Ещё некоторое время они провели в кабинете, как поняла Александра, Гордеев отсчитывал денег и ему, очевидно, на поиски и поимку несчастного человека с нерусской фамилией.

Саша не стала дожидаться, когда они распрощаются, и медленно-медленно стала отступать назад, стараясь двигаться осторожно, производить как можно меньше шума и ни в коем случае не наступить на скрипящую половицу. Но, благо, в гордеевской квартире половицы не скрипели, в отличие от их с Алёной дома, и Александра мысленно записала это Ивану Кирилловичу в плюс.

У самого коридора она случайно задела высокий подсвечник, и тот чуть было не упал на пол – в последний момент Саша успела его подхватить в нескольких дюймах от пола. Не приходилось сомневаться, что на шум сбежались бы все обитатели квартиры, включая горничных и кухарку – посмотреть, что это за слон в посудной лавке гремит посреди ночи?
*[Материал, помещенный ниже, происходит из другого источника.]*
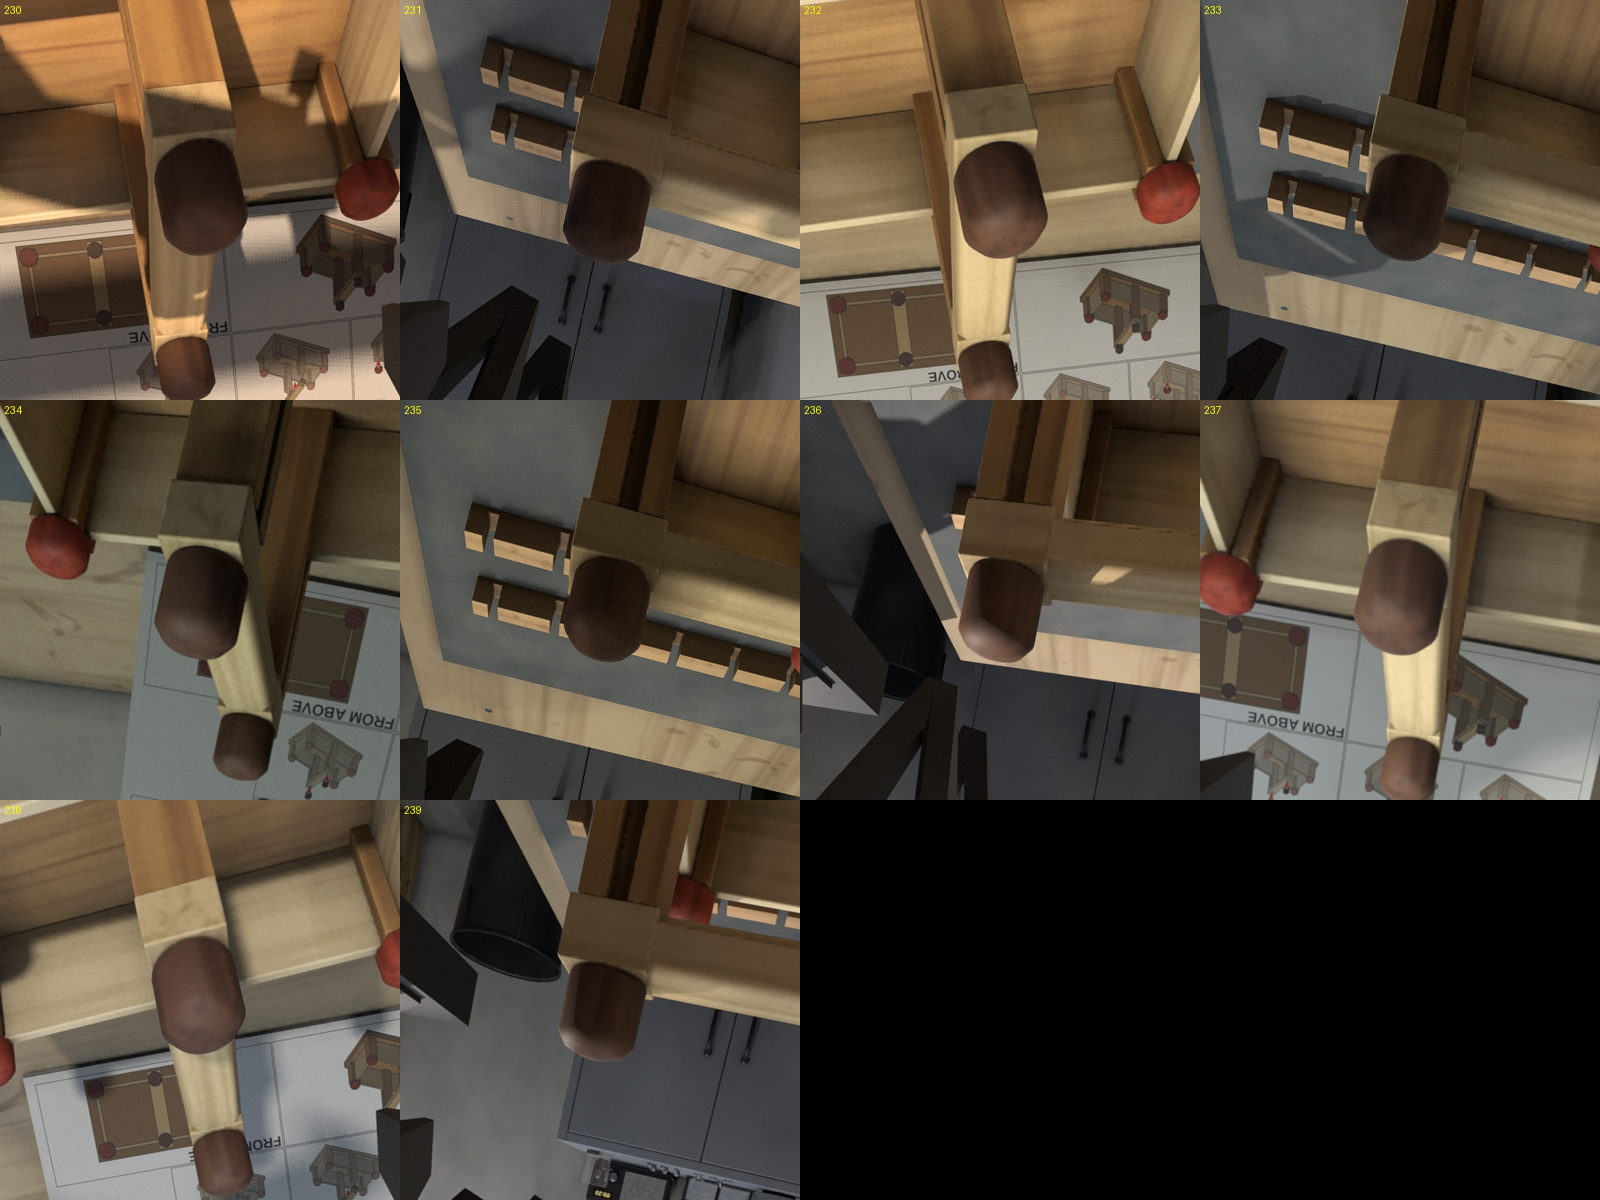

Георгий с Гордеевым, конечно, тоже захотели бы посмотреть – ой, что тогда было бы!

Хорошо, что у неё оказалась блестящая реакция. Переведя дух, Александра поставила подсвечник на место и вернулась в свою комнату, забравшись с ногами на кровать. Совсем как в детстве – закроешься у себя, и никакие мирские заботы уже не беспокоят!

А потом придёт папа и прочитает добрую сказку.
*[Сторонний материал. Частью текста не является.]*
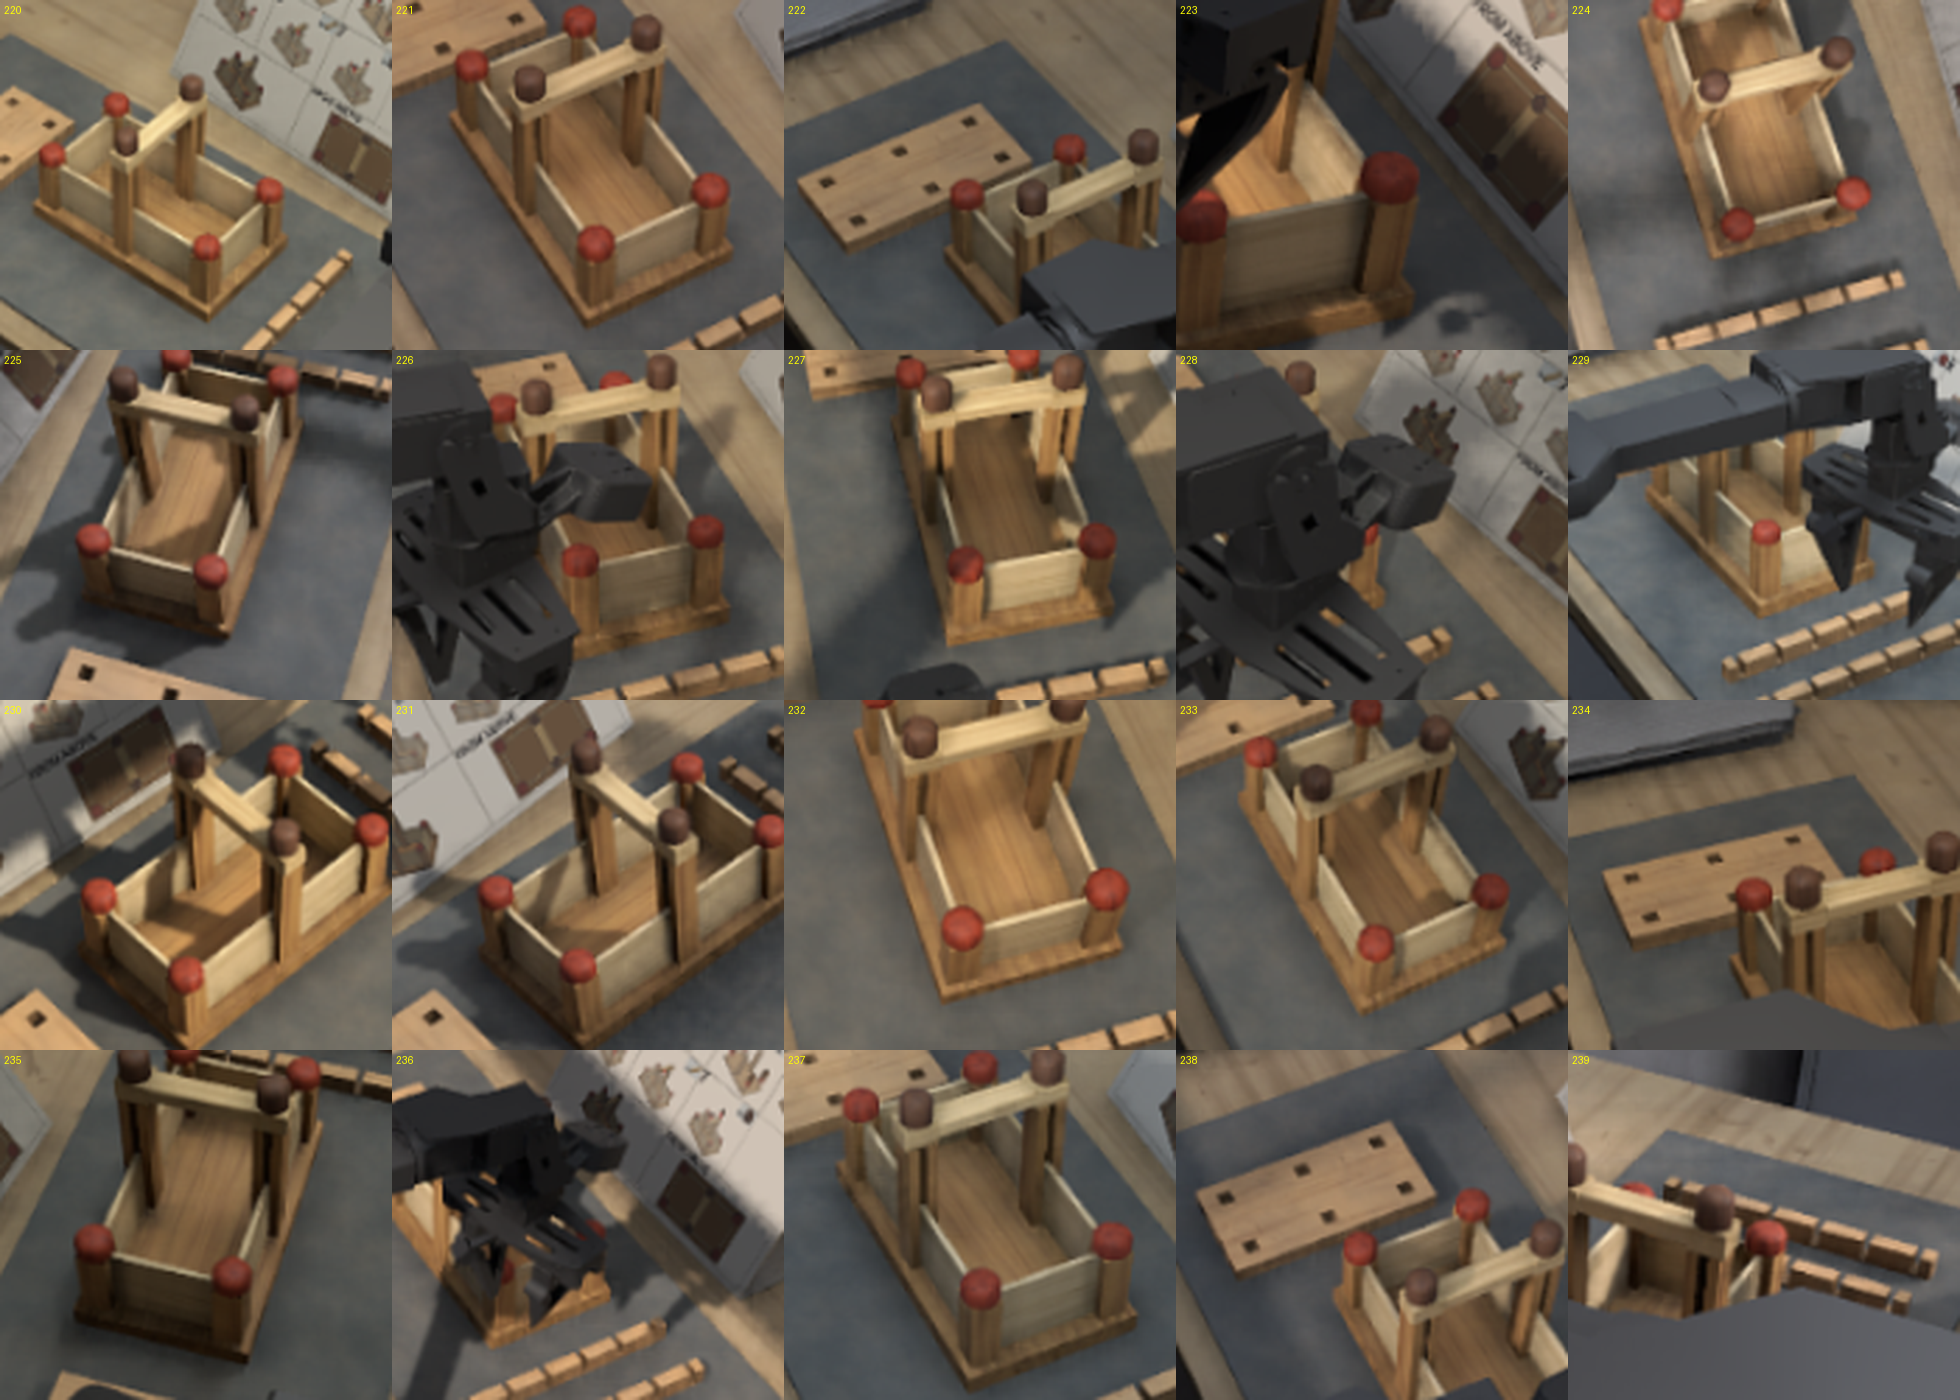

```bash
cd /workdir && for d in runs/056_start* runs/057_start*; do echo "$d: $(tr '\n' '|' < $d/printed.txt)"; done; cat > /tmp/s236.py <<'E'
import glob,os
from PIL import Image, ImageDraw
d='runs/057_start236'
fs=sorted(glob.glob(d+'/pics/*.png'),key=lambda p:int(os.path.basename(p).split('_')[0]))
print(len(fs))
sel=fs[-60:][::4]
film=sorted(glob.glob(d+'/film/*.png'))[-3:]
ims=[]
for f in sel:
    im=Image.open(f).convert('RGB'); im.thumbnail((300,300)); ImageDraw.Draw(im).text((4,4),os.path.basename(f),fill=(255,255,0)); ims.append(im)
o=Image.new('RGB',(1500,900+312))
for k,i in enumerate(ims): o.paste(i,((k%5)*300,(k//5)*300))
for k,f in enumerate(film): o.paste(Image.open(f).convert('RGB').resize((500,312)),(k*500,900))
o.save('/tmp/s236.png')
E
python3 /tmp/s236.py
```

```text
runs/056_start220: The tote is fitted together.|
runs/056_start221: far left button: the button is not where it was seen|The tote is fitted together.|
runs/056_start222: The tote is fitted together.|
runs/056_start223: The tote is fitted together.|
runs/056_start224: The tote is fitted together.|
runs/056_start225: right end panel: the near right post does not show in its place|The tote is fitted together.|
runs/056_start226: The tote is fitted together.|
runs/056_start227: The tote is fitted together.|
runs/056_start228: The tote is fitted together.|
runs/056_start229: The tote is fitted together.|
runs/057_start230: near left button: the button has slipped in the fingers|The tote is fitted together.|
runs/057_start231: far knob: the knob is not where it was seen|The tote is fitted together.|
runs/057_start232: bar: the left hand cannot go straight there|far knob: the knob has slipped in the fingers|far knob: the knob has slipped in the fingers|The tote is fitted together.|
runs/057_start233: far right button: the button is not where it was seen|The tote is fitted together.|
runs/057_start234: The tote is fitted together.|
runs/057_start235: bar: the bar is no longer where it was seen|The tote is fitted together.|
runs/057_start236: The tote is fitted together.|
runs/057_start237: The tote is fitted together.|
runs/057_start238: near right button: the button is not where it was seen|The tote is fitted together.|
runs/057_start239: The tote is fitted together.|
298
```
Но, увы, детство закончилось. И юность, вопреки девичьим мечтам, оказалась не такой уж сказочной.

А шаги в коридоре и впрямь послышались – Александра, поддавшись истинно детскому порыву спрятаться ото всех бед, укрылась одеялом, натянув его до самого носа, и притворилась спящей. К её величайшему страху, дверь приоткрылась.

Георгий, подумала она, с замиранием сердца. Пришёл, должно быть, «позабавиться», или как там выразился Иван Кириллович? Но по запаху дорогого мужского парфюма она поняла, что это и был Гордеев собственной персоной.

И чего это он забыл в её спальне? Пришёл удостовериться, что ей удобно и комфортно? Или по-отечески подоткнуть одеялко? Оставалось только удивляться, откуда у неё в таком состоянии нашлись силы на иронию, когда страх сковал всю её, с головы до пят.